Dengan pesatnya lalu lintas hukum dan tuntutan masyarakat akan pentingnya kekuatan pembuktian suatu akta, sehingga menuntut peranan Notaris sebagai pejabat umum harus dapat selalu mengikuti perkembangan hukum dalam memberikan jasanya kepada masyarakat yang memerlukan dan menjaga akta-akta yang di buatnya untuk selalu dapat memberikan kepastian hukum. 

Dengan demikian diharapkan bahwa keberadaan akta otentik notaris akan memberikan jaminan kepastian hukum bagi para pihak dan sebagai alat bukti terkuat dan terpenuh. Seiring dengan semakin berkembangnya jaman, masyarakat semakin menyadari perlunya perjanjian-perjanjian yang dibuat oleh para pihak dibuat secara otentik untuk menjamin kepastian hukum dan sebagai alat bukti yang kuat dikemudian hari. Dengan demikian dapat dipahami bahwa keberadaan jabatan sebagai notaris sangat penting dan dibutuhkan masyarakat luas, mengingat fungsi notaris adalah sebagai Pejabat Umum yang membuat alat bukti tertulis berupa akte otentik. 

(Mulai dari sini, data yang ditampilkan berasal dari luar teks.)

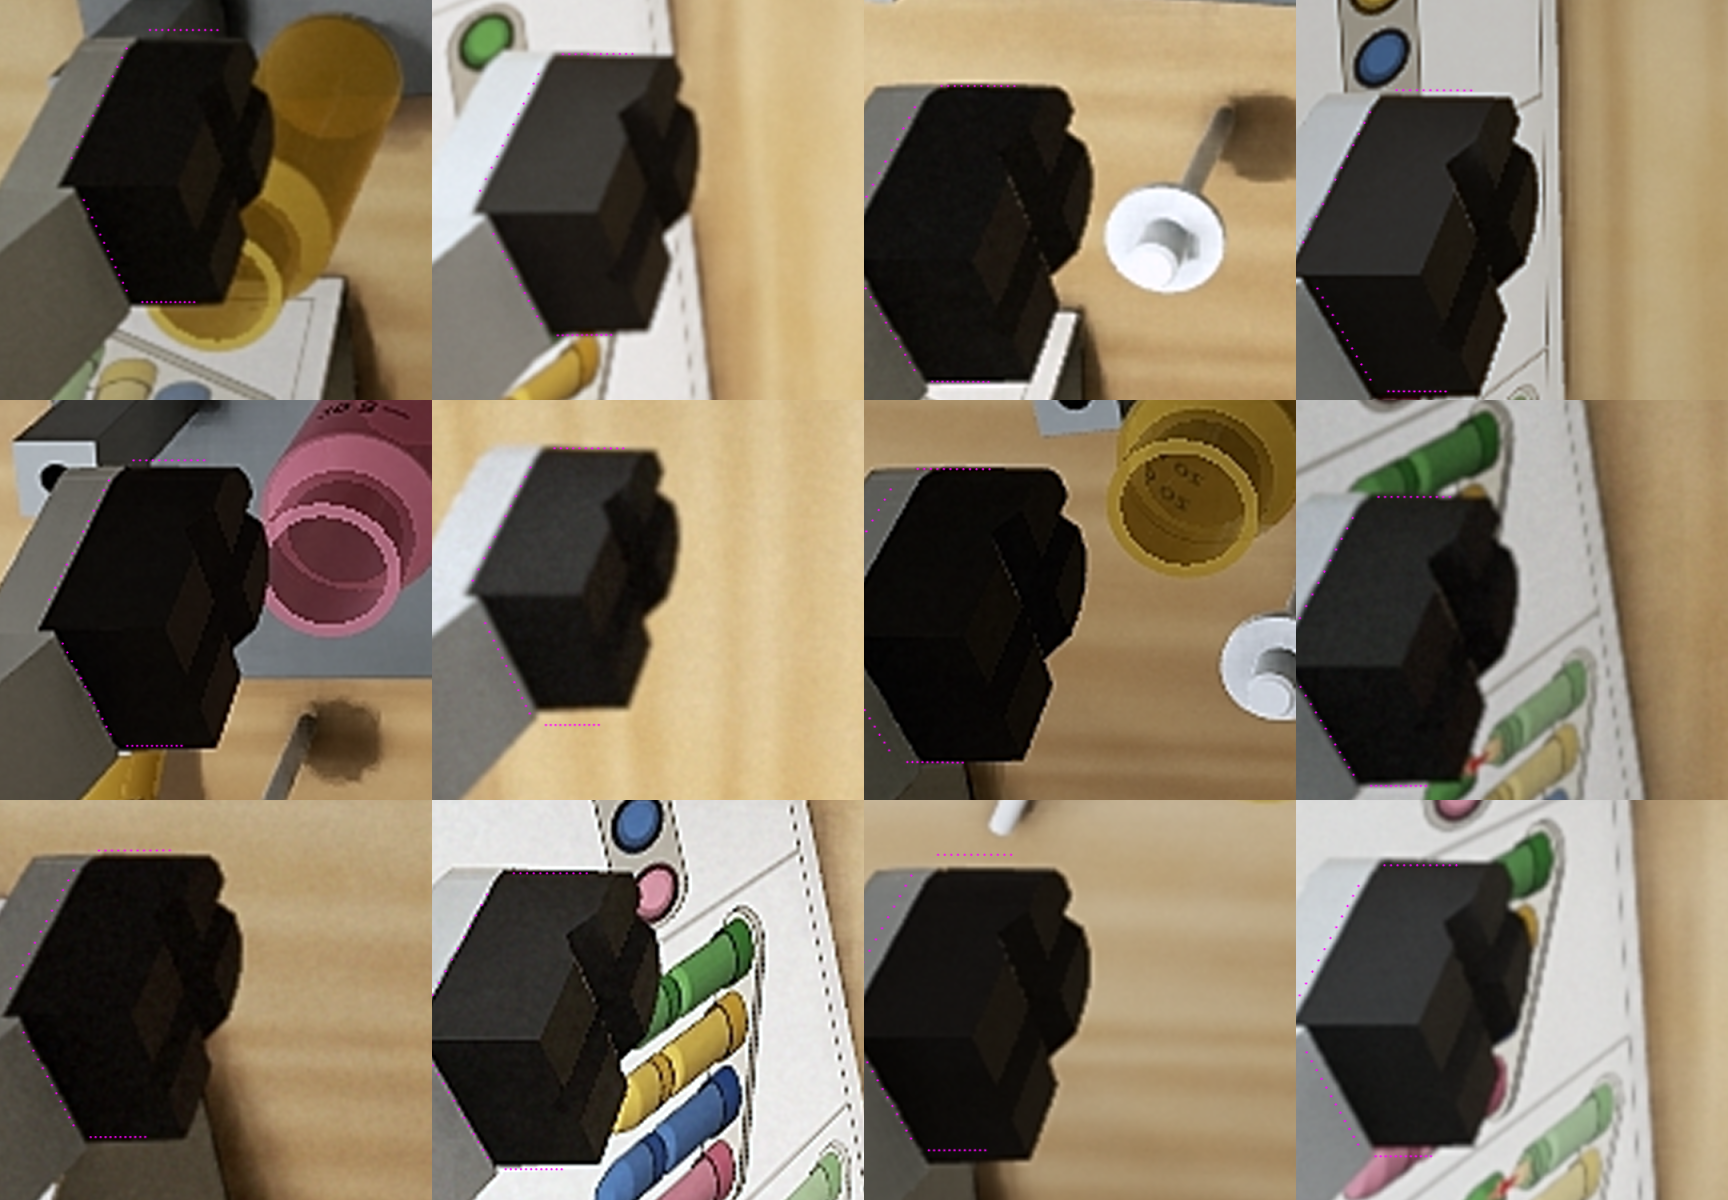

Akta Otentik yang dibuat oleh notaris ada 2 (dua) macam, yaitu : Ambtelijk acten, procesverbaal acten dan Party acten. Ambtelijk acten, procesverbaal acten dimaksudkan yaitu akta yang dibuat oleh (door enn) notaris atau yang dinamakan "akta relaas" atau "akta pejabat" (ambtelijke akten) sebagai akta yang dibuat oleh notaris berdasarkan pengamatan yang dilakukan oleh notaris tersebut. Akta jenis ini diantaranya akta berita acara rapat umum pemegang saham perseroan terbatas, akta pendaftaran atau inventarisasi harta peninggalan dan akta berita acara penarikan undian. 

Sedangkan Party acten atau akta para pihak dimaksudkan sebagai akta yang dibuat oleh dan dihadapan Notaris berdasarkan kehendak atau keinginan para pihak dalam kaitannya dengan perbuatan hukum yang dilakukan oleh para pihak tersebut, dinamakan "akta partij" (partij aktan). Akta jenis ini diantaranya akta jual beli, akta sewa menyewa, akta perjanjian kredit dan sebagainya. Uraian diatas menjelaskan bahwa ruang lingkup kewenangan notaris adalah dalam bidang hukum Perdata dalam rangka mencipkatan kepastian hukum melalui alat bukti akta otentik. Berdasarkan Kitab Undang-undang Hukum Perdata, alat pembuktian meliputi, bukti tertulis, saksi, persangkaan, pengakuan dan sumpah, sedangkan bukti tertulis dibedakan menjadi 2 (dua) yaitu berupa akta otentik dan akta dibawah tangan.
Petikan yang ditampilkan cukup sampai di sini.